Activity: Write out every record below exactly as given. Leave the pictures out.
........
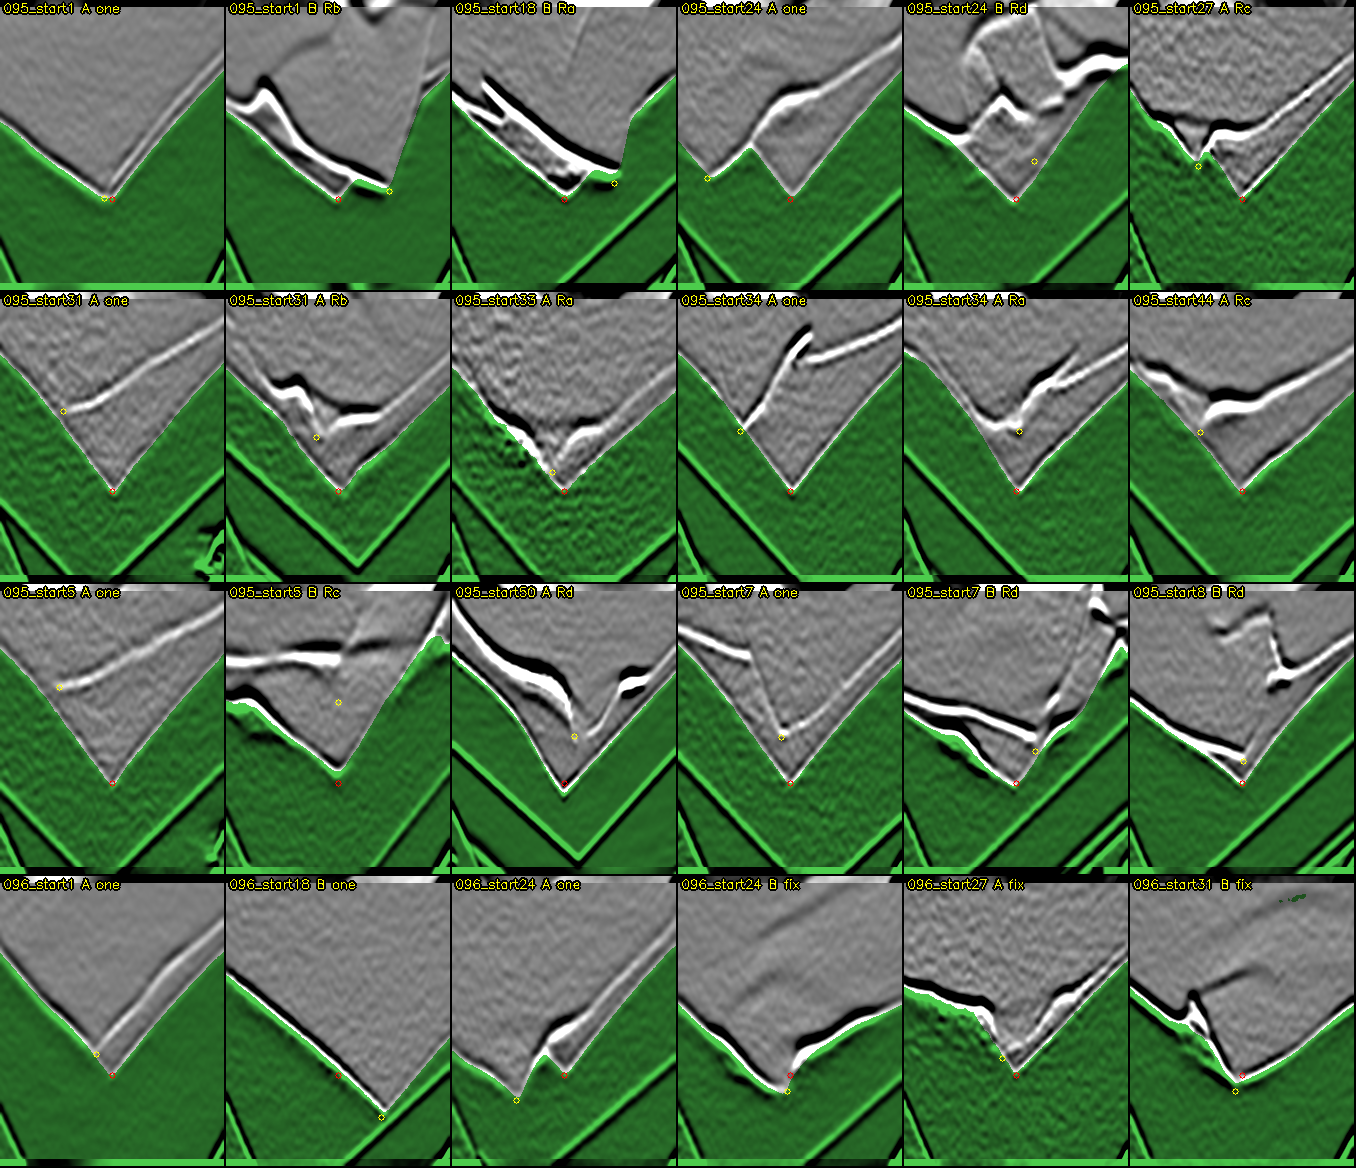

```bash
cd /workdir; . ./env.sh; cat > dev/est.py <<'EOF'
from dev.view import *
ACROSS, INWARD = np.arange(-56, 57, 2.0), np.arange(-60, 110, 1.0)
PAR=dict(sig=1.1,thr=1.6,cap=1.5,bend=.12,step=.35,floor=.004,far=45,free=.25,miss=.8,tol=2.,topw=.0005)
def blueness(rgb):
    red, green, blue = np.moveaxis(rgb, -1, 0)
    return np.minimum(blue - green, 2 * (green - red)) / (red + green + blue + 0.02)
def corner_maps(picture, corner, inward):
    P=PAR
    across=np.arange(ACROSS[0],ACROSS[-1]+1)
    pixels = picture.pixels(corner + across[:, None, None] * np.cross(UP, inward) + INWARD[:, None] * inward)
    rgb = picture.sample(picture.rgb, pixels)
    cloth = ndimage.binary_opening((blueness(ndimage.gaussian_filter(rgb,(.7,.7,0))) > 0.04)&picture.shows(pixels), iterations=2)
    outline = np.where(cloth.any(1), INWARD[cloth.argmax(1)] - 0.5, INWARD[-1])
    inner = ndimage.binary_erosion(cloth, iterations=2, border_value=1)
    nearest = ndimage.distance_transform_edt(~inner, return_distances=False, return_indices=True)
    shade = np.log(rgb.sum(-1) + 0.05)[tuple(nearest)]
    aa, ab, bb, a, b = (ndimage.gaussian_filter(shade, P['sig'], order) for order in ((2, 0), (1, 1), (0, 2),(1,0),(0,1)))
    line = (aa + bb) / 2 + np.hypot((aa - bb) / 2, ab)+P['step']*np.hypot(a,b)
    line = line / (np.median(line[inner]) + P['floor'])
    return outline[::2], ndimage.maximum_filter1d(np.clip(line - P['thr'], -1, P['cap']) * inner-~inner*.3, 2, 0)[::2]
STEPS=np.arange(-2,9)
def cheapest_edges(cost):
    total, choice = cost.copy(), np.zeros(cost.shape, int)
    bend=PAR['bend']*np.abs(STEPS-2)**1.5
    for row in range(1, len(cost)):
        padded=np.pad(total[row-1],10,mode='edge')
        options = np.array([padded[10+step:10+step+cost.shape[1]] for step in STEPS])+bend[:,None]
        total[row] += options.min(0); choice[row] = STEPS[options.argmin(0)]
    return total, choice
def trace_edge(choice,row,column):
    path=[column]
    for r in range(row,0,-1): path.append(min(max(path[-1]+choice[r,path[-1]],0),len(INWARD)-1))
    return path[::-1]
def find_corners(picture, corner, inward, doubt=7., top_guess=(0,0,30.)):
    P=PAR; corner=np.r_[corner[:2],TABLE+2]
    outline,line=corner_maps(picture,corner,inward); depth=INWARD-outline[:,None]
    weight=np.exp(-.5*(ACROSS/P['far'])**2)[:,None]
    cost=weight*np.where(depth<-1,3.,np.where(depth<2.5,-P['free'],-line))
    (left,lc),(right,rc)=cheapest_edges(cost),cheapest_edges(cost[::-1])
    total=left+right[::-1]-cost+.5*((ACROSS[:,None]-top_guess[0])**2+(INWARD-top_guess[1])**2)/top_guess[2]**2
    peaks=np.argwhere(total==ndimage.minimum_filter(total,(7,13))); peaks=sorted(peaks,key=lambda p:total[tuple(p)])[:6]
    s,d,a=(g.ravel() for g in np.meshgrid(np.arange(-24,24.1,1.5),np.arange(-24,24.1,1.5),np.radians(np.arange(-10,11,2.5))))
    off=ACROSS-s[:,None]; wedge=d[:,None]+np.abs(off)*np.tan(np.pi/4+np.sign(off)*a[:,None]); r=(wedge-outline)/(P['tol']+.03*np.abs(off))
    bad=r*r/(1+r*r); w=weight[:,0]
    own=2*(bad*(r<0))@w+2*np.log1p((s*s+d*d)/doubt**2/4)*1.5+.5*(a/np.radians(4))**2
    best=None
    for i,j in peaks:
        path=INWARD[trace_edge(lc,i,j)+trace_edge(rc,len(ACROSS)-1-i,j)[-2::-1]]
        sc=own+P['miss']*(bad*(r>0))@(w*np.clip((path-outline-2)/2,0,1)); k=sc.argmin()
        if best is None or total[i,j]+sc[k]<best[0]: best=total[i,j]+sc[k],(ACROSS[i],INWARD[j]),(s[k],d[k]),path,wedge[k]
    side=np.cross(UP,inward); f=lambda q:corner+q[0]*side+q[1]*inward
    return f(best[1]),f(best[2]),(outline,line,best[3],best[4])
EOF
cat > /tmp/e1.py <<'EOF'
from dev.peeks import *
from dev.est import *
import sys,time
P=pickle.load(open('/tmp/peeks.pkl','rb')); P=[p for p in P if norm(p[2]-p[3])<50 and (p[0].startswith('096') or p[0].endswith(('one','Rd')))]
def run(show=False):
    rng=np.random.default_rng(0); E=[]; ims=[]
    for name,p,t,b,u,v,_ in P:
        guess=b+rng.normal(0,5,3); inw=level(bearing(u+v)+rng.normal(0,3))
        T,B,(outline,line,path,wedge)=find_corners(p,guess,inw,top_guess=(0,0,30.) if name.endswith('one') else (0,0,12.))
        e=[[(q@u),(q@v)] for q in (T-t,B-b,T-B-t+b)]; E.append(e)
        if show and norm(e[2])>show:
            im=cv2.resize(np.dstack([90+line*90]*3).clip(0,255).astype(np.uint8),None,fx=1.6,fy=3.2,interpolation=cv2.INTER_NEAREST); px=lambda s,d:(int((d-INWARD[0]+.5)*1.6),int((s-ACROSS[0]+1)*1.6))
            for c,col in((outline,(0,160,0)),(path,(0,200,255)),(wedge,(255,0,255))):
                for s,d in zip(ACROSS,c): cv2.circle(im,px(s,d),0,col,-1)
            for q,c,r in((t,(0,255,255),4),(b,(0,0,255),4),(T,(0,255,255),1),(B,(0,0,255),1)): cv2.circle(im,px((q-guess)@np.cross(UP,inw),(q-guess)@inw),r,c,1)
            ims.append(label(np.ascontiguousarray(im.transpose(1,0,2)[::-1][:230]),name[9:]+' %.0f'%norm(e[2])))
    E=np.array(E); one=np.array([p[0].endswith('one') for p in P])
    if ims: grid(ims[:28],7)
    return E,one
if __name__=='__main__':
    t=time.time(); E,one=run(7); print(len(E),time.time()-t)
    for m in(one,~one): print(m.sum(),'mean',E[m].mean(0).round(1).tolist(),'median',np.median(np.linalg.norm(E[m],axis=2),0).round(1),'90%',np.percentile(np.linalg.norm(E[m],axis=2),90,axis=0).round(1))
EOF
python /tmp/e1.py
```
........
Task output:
```bash
cd /workdir; . ./env.sh; cat > dev/est.py <<'EOF'
from dev.view import *
ACROSS, INWARD = np.arange(-56, 57, 2.0), np.arange(-60, 110, 1.0)
PAR=dict(sig=1.1,thr=1.6,cap=1.5,bend=.12,step=.35,floor=.004,far=45,free=.25,miss=.8,tol=2.,topw=.0005)
def blueness(rgb):
    red, green, blue = np.moveaxis(rgb, -1, 0)
    return np.minimum(blue - green, 2 * (green - red)) / (red + green + blue + 0.02)
def corner_maps(picture, corner, inward):
    P=PAR
    across=np.arange(ACROSS[0],ACROSS[-1]+1)
    pixels = picture.pixels(corner + across[:, None, None] * np.cross(UP, inward) + INWARD[:, None] * inward)
    rgb = picture.sample(picture.rgb, pixels)
    cloth = ndimage.binary_opening((blueness(ndimage.gaussian_filter(rgb,(.7,.7,0))) > 0.04)&picture.shows(pixels), iterations=2)
    outline = np.where(cloth.any(1), INWARD[cloth.argmax(1)] - 0.5, INWARD[-1])
    inner = ndimage.binary_erosion(cloth, iterations=2, border_value=1)
    nearest = ndimage.distance_transform_edt(~inner, return_distances=False, return_indices=True)
    shade = np.log(rgb.sum(-1) + 0.05)[tuple(nearest)]
    aa, ab, bb, a, b = (ndimage.gaussian_filter(shade, P['sig'], order) for order in ((2, 0), (1, 1), (0, 2),(1,0),(0,1)))
    line = (aa + bb) / 2 + np.hypot((aa - bb) / 2, ab)+P['step']*np.hypot(a,b)
    line = line / (np.median(line[inner]) + P['floor'])
    return outline[::2], ndimage.maximum_filter1d(np.clip(line - P['thr'], -1, P['cap']) * inner-~inner*.3, 2, 0)[::2]
STEPS=np.arange(-2,9)
def cheapest_edges(cost):
    total, choice = cost.copy(), np.zeros(cost.shape, int)
    bend=PAR['bend']*np.abs(STEPS-2)**1.5
    for row in range(1, len(cost)):
        padded=np.pad(total[row-1],10,mode='edge')
        options = np.array([padded[10+step:10+step+cost.shape[1]] for step in STEPS])+bend[:,None]
        total[row] += options.min(0); choice[row] = STEPS[options.argmin(0)]
    return total, choice
def trace_edge(choice,row,column):
    path=[column]
    for r in range(row,0,-1): path.append(min(max(path[-1]+choice[r,path[-1]],0),len(INWARD)-1))
    return path[::-1]
def find_corners(picture, corner, inward, doubt=7., top_guess=(0,0,30.)):
    P=PAR; corner=np.r_[corner[:2],TABLE+2]
    outline,line=corner_maps(picture,corner,inward); depth=INWARD-outline[:,None]
    weight=np.exp(-.5*(ACROSS/P['far'])**2)[:,None]
    cost=weight*np.where(depth<-1,3.,np.where(depth<2.5,-P['free'],-line))
    (left,lc),(right,rc)=cheapest_edges(cost),cheapest_edges(cost[::-1])
    total=left+right[::-1]-cost+.5*((ACROSS[:,None]-top_guess[0])**2+(INWARD-top_guess[1])**2)/top_guess[2]**2
    peaks=np.argwhere(total==ndimage.minimum_filter(total,(7,13))); peaks=sorted(peaks,key=lambda p:total[tuple(p)])[:6]
    s,d,a=(g.ravel() for g in np.meshgrid(np.arange(-24,24.1,1.5),np.arange(-24,24.1,1.5),np.radians(np.arange(-10,11,2.5))))
    off=ACROSS-s[:,None]; wedge=d[:,None]+np.abs(off)*np.tan(np.pi/4+np.sign(off)*a[:,None]); r=(wedge-outline)/(P['tol']+.03*np.abs(off))
    bad=r*r/(1+r*r); w=weight[:,0]
    own=2*(bad*(r<0))@w+2*np.log1p((s*s+d*d)/doubt**2/4)*1.5+.5*(a/np.radians(4))**2
    best=None
    for i,j in peaks:
        path=INWARD[trace_edge(lc,i,j)+trace_edge(rc,len(ACROSS)-1-i,j)[-2::-1]]
        sc=own+P['miss']*(bad*(r>0))@(w*np.clip((path-outline-2)/2,0,1)); k=sc.argmin()
        if best is None or total[i,j]+sc[k]<best[0]: best=total[i,j]+sc[k],(ACROSS[i],INWARD[j]),(s[k],d[k]),path,wedge[k]
    side=np.cross(UP,inward); f=lambda q:corner+q[0]*side+q[1]*inward
    return f(best[1]),f(best[2]),(outline,line,best[3],best[4])
EOF
cat > /tmp/e1.py <<'EOF'
from dev.peeks import *
from dev.est import *
import sys,time
P=pickle.load(open('/tmp/peeks.pkl','rb')); P=[p for p in P if norm(p[2]-p[3])<50 and (p[0].startswith('096') or p[0].endswith(('one','Rd')))]
def run(show=False):
    rng=np.random.default_rng(0); E=[]; ims=[]
    for name,p,t,b,u,v,_ in P:
        guess=b+rng.normal(0,5,3); inw=level(bearing(u+v)+rng.normal(0,3))
        T,B,(outline,line,path,wedge)=find_corners(p,guess,inw,top_guess=(0,0,30.) if name.endswith('one') else (0,0,12.))
        e=[[(q@u),(q@v)] for q in (T-t,B-b,T-B-t+b)]; E.append(e)
        if show and norm(e[2])>show:
            im=cv2.resize(np.dstack([90+line*90]*3).clip(0,255).astype(np.uint8),None,fx=1.6,fy=3.2,interpolation=cv2.INTER_NEAREST); px=lambda s,d:(int((d-INWARD[0]+.5)*1.6),int((s-ACROSS[0]+1)*1.6))
            for c,col in((outline,(0,160,0)),(path,(0,200,255)),(wedge,(255,0,255))):
                for s,d in zip(ACROSS,c): cv2.circle(im,px(s,d),0,col,-1)
            for q,c,r in((t,(0,255,255),4),(b,(0,0,255),4),(T,(0,255,255),1),(B,(0,0,255),1)): cv2.circle(im,px((q-guess)@np.cross(UP,inw),(q-guess)@inw),r,c,1)
            ims.append(label(np.ascontiguousarray(im.transpose(1,0,2)[::-1][:230]),name[9:]+' %.0f'%norm(e[2])))
    E=np.array(E); one=np.array([p[0].endswith('one') for p in P])
    if ims: grid(ims[:28],7)
    return E,one
if __name__=='__main__':
    t=time.time(); E,one=run(7); print(len(E),time.time()-t)
    for m in(one,~one): print(m.sum(),'mean',E[m].mean(0).round(1).tolist(),'median',np.median(np.linalg.norm(E[m],axis=2),0).round(1),'90%',np.percentile(np.linalg.norm(E[m],axis=2),90,axis=0).round(1))
EOF
python /tmp/e1.py
```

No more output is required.